During the Great Depression of the 1930s Helen joined the ranks of the WPA in the Federal Art Project and worked on various projects, including a noted mural at Roosevelt High School in D.C. Helen was later represented by the Franz Bader Gallery and was an integral part of the art community in the DC area. Some of the sketch portraits included in this collection are of fellow artists from that place and time. She was also represented by the Capricorn Gallery and the Bridge Gallery (1965).
Helen exhibited at the Metropolitan Museum of Art, the Pennsylvania Academy of the Arts, the Corcoran Gallery Biennials, the Baltimore Museum, Phillips Memorial Gallery and at New York MOMA in 1946 and 1956.

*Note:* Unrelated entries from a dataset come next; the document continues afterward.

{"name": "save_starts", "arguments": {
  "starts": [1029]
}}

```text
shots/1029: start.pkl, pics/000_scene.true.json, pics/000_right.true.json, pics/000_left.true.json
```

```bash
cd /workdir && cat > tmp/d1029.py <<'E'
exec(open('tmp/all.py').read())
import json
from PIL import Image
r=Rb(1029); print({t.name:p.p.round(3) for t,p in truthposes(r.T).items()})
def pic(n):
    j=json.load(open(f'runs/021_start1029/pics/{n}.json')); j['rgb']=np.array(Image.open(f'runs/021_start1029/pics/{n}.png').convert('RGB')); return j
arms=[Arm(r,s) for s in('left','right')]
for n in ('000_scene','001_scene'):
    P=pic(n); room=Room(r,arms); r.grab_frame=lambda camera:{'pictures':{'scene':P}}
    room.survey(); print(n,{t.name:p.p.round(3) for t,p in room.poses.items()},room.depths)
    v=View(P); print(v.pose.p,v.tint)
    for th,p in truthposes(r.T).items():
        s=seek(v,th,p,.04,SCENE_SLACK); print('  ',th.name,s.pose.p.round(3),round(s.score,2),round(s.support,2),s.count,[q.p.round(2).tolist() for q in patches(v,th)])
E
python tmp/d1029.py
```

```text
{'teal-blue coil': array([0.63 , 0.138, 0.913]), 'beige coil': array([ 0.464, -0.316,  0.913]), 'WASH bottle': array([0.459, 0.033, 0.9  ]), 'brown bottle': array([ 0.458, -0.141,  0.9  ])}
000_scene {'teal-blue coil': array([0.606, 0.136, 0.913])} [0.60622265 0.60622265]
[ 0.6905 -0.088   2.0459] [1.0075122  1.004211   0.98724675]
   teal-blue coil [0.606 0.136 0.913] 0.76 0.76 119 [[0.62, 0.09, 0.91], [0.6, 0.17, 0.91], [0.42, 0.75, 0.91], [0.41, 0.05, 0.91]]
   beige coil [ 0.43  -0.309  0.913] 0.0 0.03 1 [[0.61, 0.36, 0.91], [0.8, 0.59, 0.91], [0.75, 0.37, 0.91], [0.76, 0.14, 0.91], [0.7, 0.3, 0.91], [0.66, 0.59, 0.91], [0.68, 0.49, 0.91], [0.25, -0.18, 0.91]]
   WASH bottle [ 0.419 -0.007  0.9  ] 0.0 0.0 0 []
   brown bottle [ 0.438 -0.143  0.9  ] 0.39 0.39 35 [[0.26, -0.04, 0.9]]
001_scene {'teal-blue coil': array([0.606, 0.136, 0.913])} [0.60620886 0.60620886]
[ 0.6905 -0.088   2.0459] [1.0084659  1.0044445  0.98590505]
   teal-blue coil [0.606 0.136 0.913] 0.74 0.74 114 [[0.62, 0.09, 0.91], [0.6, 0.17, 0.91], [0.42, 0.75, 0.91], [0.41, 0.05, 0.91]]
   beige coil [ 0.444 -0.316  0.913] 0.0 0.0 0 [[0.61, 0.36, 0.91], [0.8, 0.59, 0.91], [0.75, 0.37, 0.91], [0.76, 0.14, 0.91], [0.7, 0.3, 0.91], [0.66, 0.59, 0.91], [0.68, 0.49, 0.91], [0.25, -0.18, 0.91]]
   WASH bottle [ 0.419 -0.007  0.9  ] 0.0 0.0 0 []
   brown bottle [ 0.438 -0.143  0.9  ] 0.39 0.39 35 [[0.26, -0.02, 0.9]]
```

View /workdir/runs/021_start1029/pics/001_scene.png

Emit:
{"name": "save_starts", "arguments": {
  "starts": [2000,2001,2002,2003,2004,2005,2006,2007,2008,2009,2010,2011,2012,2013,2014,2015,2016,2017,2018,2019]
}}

The work of Helen Sewell Rennie is now in the permanent collections of the following institutions: The Phillips Collection, American University, The Clarendon Trust Company, the U.S. Department of Commerce and many others. Her personal papers are part of the Archives of American Art at the Smithsonian.
Passionate about both art and life, Helen was a distinctly independent spirit. She was married twice, spent a great deal of time in England and loved to sip on her sherry.
We would like to thank Helen’s niece, Baker Moorefield (also an artist), for bringing this beautiful collection and story to our attention.